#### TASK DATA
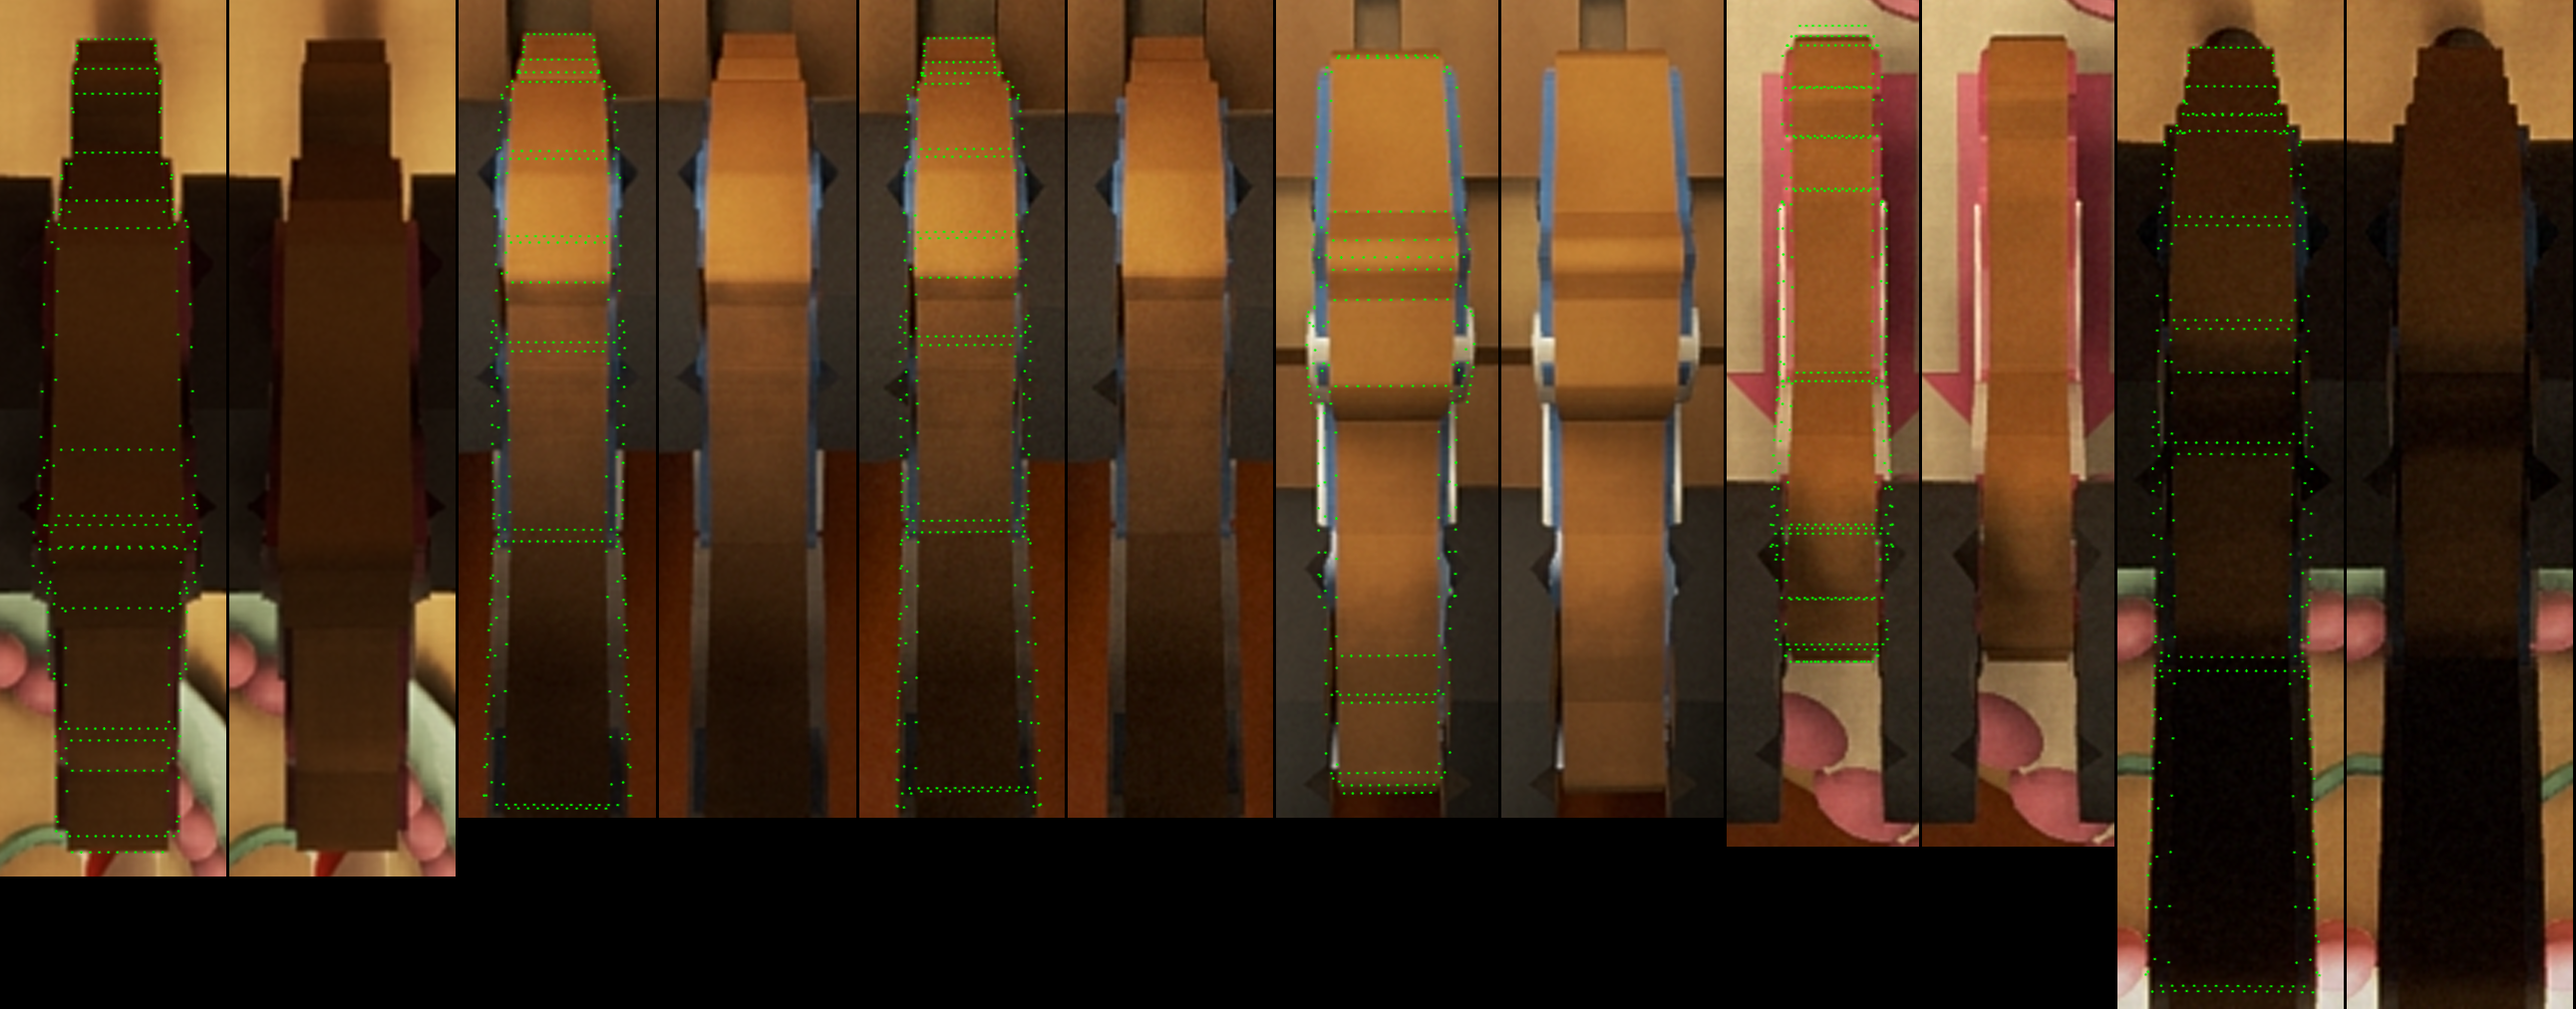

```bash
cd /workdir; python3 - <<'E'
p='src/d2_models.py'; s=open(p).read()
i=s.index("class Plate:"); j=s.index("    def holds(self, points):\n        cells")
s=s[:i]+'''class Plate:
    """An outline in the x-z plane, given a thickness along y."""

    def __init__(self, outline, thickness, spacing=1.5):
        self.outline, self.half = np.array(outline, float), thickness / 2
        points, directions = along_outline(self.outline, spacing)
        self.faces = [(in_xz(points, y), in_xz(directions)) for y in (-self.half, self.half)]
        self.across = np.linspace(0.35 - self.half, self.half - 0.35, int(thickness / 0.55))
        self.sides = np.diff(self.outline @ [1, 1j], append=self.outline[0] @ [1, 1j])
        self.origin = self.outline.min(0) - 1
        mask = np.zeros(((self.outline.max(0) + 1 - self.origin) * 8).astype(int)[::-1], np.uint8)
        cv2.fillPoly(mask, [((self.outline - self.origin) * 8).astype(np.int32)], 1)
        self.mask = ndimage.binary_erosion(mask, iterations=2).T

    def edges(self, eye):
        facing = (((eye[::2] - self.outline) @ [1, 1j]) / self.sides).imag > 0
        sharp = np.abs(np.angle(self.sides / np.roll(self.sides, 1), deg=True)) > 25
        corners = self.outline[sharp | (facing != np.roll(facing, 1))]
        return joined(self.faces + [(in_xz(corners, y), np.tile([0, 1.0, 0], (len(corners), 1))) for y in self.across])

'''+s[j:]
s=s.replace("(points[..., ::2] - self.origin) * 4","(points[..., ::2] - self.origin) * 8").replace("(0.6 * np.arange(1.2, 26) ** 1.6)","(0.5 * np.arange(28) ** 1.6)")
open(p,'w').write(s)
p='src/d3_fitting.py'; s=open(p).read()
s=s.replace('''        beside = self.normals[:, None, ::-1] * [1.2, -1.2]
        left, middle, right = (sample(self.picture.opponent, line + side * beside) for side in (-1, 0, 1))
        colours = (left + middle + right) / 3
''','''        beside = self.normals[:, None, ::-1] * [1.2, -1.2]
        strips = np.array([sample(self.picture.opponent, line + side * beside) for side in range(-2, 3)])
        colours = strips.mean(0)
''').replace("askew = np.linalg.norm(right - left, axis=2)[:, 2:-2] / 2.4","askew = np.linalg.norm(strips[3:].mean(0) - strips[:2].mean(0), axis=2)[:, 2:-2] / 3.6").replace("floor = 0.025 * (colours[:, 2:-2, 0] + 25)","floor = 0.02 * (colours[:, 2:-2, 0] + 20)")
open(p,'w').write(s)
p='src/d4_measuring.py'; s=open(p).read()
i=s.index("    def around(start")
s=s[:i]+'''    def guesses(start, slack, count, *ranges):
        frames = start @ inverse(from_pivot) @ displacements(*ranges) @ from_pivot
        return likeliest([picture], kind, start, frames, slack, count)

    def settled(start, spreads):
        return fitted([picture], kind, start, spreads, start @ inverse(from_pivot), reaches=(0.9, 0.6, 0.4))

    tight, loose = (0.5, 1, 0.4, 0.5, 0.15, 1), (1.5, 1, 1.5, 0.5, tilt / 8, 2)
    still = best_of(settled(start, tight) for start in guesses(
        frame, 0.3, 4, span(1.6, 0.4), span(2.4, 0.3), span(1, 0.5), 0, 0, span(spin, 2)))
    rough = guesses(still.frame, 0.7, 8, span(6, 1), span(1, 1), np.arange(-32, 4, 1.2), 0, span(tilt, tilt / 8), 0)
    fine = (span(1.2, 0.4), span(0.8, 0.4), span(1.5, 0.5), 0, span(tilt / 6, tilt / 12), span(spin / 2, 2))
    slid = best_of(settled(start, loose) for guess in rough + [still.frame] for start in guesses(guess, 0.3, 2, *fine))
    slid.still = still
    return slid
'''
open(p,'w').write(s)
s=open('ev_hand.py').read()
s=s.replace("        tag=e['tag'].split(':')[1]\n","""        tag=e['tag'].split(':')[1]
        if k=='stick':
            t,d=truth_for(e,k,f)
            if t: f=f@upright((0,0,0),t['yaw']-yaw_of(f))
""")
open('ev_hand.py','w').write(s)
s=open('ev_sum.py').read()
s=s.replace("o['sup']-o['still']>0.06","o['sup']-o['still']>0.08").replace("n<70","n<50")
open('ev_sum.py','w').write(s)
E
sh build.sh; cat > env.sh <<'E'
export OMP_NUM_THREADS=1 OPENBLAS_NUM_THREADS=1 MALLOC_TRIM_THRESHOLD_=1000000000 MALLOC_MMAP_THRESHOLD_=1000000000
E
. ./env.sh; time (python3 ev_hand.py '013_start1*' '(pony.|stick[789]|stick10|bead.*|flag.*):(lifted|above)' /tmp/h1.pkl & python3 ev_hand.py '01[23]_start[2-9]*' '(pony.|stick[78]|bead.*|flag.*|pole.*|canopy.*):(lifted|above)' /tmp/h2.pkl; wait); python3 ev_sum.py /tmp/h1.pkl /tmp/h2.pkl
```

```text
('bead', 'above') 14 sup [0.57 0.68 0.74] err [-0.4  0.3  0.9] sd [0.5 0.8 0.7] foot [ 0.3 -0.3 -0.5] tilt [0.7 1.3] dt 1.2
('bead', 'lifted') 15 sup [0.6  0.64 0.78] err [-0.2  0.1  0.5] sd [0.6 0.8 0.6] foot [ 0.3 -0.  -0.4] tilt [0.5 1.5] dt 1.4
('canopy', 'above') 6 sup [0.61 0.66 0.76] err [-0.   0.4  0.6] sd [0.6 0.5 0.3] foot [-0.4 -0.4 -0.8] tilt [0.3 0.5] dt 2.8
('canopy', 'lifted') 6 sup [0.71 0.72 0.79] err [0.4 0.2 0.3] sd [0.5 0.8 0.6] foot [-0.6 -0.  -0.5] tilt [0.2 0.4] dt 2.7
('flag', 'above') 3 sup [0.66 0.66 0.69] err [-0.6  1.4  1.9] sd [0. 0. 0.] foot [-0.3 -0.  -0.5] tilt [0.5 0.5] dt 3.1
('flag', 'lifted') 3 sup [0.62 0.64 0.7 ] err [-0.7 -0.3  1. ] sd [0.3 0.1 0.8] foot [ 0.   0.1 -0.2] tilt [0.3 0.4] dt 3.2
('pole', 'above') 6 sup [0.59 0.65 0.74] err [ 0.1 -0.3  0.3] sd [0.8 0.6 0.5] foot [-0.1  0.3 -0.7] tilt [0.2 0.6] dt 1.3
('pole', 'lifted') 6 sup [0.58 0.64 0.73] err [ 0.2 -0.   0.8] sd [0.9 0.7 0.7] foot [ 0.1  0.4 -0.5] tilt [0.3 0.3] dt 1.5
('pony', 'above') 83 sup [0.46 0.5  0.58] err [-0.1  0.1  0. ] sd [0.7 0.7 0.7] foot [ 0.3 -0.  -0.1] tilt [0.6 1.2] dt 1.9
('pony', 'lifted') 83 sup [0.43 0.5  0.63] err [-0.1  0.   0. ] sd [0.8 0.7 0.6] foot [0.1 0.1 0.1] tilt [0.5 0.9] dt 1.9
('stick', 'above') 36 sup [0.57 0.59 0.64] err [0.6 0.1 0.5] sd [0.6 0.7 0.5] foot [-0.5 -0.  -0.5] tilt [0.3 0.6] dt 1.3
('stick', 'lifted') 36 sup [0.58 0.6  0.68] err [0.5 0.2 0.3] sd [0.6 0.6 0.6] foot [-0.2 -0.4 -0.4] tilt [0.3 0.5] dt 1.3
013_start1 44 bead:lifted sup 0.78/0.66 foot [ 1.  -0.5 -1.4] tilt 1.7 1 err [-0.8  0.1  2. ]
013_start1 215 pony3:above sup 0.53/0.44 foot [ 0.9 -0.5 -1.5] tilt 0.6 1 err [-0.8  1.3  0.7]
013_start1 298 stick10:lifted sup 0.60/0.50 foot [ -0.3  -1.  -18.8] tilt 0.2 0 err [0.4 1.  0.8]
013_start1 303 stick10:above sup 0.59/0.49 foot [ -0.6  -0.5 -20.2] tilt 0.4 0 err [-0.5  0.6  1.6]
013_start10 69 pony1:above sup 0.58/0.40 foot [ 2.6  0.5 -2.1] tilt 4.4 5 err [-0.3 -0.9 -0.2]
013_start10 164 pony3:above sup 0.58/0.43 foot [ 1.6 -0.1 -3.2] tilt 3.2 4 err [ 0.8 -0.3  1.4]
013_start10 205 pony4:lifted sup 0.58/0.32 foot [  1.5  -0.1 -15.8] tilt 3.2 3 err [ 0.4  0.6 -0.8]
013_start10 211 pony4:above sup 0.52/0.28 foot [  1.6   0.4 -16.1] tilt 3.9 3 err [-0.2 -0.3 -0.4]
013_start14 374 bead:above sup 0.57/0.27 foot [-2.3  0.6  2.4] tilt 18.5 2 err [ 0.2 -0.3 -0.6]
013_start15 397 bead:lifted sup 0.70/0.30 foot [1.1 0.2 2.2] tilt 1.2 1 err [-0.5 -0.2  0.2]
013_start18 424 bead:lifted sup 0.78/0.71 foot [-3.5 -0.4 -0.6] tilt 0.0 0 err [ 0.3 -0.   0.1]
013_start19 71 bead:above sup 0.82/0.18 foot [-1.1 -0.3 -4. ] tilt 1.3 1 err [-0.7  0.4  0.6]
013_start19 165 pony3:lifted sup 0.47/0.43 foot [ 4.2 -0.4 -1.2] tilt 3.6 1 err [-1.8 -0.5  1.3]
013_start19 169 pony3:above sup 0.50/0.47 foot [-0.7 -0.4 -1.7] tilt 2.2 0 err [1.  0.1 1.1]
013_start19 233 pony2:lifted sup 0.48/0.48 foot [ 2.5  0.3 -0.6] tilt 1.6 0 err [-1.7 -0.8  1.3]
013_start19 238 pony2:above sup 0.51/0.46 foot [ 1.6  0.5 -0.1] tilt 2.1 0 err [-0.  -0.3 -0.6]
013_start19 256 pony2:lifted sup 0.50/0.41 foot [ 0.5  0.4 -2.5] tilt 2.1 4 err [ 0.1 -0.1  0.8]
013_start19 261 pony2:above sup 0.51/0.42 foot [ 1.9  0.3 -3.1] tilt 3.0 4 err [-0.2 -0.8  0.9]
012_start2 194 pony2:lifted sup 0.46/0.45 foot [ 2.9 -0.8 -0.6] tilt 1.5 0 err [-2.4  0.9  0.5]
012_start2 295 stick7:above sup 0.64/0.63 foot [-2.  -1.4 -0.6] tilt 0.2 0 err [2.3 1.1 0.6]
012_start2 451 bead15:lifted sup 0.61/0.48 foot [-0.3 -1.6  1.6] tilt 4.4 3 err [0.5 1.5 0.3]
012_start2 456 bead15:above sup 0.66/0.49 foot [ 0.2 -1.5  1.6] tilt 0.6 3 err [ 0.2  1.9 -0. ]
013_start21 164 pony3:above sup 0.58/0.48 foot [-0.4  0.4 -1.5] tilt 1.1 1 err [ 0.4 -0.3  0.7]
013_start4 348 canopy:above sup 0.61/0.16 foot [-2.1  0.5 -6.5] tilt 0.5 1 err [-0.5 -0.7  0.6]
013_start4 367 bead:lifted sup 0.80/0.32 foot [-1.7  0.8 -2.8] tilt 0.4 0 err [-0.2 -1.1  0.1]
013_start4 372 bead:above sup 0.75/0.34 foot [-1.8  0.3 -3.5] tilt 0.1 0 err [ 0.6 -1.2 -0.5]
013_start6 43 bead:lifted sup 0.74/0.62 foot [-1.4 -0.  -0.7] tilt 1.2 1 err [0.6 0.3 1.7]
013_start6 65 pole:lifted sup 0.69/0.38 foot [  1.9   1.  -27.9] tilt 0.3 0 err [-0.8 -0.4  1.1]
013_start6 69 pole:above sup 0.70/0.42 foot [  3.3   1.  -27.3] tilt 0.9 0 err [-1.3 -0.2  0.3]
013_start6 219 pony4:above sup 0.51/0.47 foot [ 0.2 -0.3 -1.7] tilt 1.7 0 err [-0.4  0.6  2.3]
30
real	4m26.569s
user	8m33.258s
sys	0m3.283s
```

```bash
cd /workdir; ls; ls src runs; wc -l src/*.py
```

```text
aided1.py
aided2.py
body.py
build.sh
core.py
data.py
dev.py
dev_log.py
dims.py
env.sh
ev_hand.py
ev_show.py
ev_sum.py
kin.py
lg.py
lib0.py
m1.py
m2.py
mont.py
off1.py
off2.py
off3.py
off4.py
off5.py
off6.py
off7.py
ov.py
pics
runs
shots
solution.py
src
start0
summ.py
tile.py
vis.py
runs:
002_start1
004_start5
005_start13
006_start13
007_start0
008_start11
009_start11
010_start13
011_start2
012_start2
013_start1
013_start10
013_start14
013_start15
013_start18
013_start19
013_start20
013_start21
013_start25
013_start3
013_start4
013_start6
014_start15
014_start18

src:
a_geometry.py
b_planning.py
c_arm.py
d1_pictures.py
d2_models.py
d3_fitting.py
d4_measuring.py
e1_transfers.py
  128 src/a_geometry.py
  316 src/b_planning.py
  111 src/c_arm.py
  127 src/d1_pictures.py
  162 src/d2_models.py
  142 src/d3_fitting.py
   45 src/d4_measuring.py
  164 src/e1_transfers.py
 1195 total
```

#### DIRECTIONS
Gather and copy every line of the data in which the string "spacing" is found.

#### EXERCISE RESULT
    def __init__(self, outline, thickness, spacing=1.5):
        points, directions = along_outline(self.outline, spacing)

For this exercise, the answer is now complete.